Wolfgang had left Germany in 1933 to live in Rome, but the increased Fascist threat prompted him to seek safety in England. When Wolfgang first came to England, he was interned as an "enemy alien". However, since Wolfgang was an architect, he was allowed to live in an apartment with the caveat that if he wandered more than 5 miles from the apartment, he had to inform the authorities. He helped to design buildings during the rebuilding of London after the Blitz.
Susanne escaped to Sweden with the Danish boat-saving rescue venture (Rescue of the Danish Jews) after the Nazis started their attempt at rounding up the Jews.
Another daughter, Johanna, survived the war in Berlin with protected status with her non-Jewish husband.

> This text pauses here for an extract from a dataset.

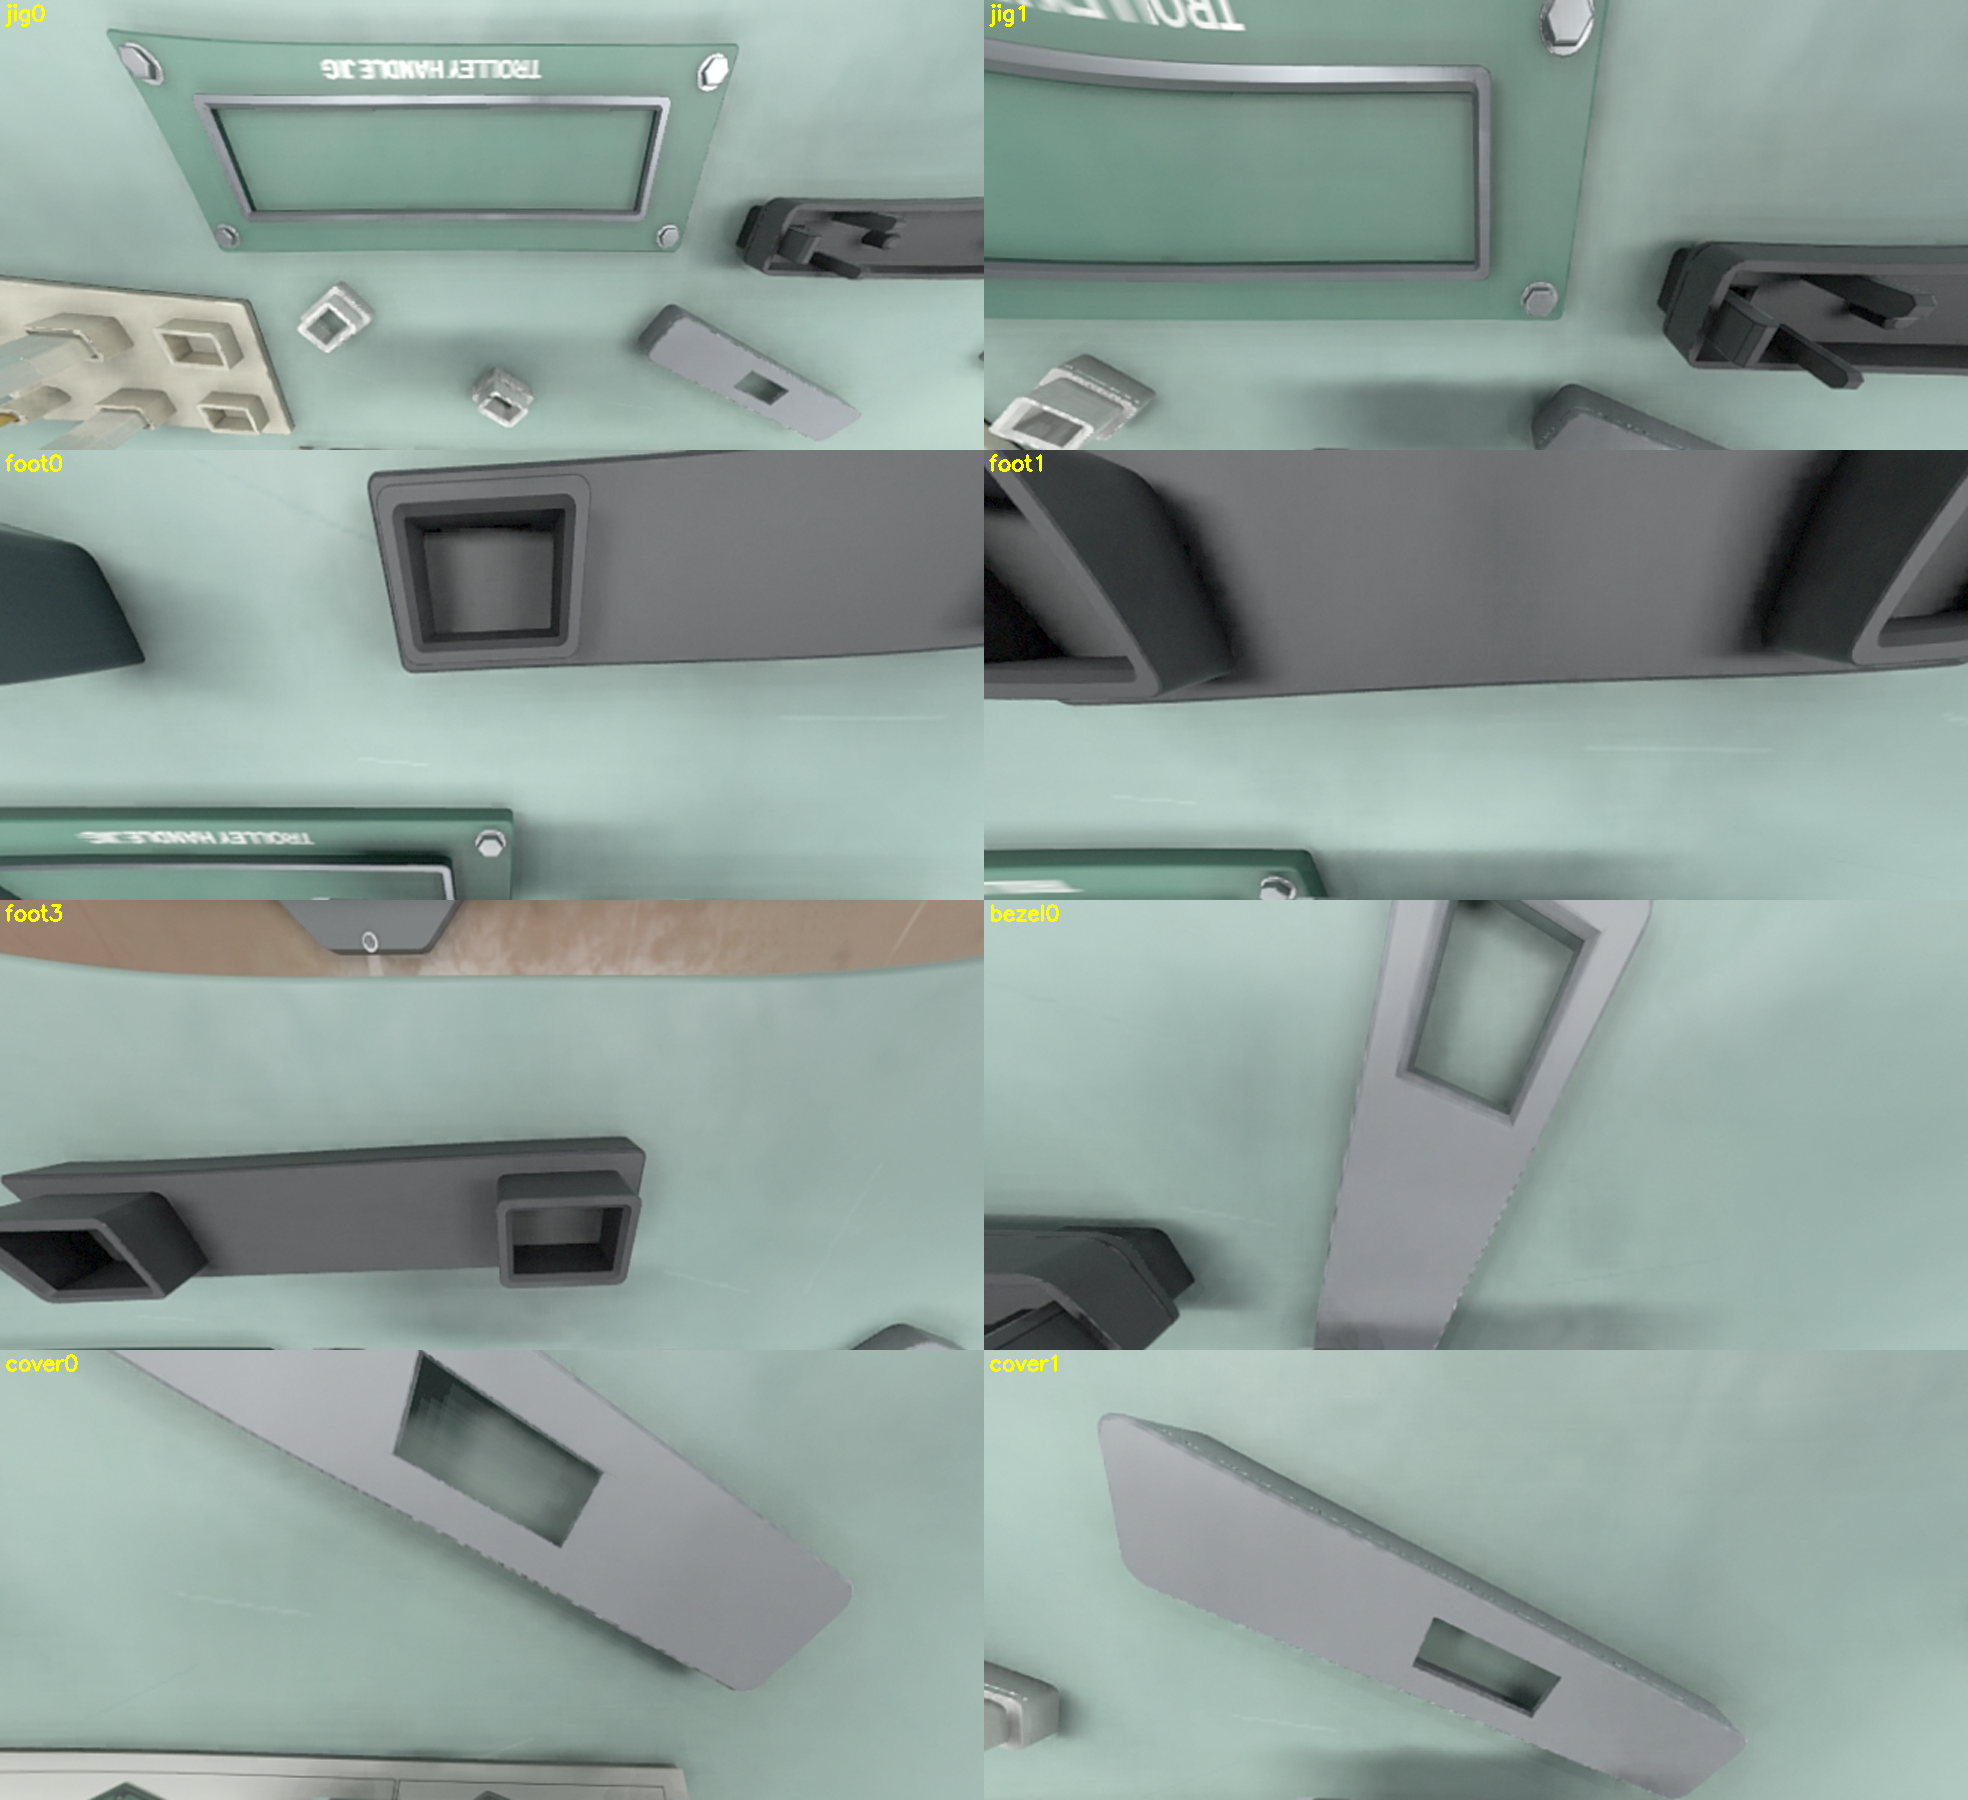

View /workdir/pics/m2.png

Frankl’s youngest daughter, Regula, followed soon after Frankl to the US. Since she was still a minor, she was allowed to stay in the US without renewing her visa. She went to Radcliffe under a special program for German refugees.
As a personal response to the plight of the Jewish people and his family, Frankl joined a committee at Princeton that sought to hypothesize a world government system that would ensure that racial genocide could never happen again. Among the committee's members numbered Albert Einstein. During this period, Frankl wrote a book called Welt Regierung (1948), his own thoughts on a system of world government.
Frankl returned to Europe in 1947 with the support of a Guggenheim Grant. For two years, Frankl studied European cathedrals and taught at European universities. After returning to the United States, he wrote The Gothic: Literary Sources and Interpretations through Eight Centuries (1960) and Gothic Architecture (1962), which he completed the day of his death. These works revealed Wölfflin's continued influence on Frankl, who applied his former advisor's ideas of architectural style while supplementing his study with an analysis of social function and religious significance.[2]
Frankl's work on spatial analysis influenced many German architectural historians such as Siegfried Giedion and Nikolaus Pevsner. It is possible that the work of Frankl's pupil, Richard Krautheimer, owes something to Frankl's writings on architectural function and significance.[2] Frankl is responsible for creating the term "akyrism," which connotes the changing contexts and meanings of art.[1]
Materials relating to Frankl's life and work are currently held at the Leo Baeck Institute in NY, USA, and the Exil Literatur Archive in Frankfurt, Germany.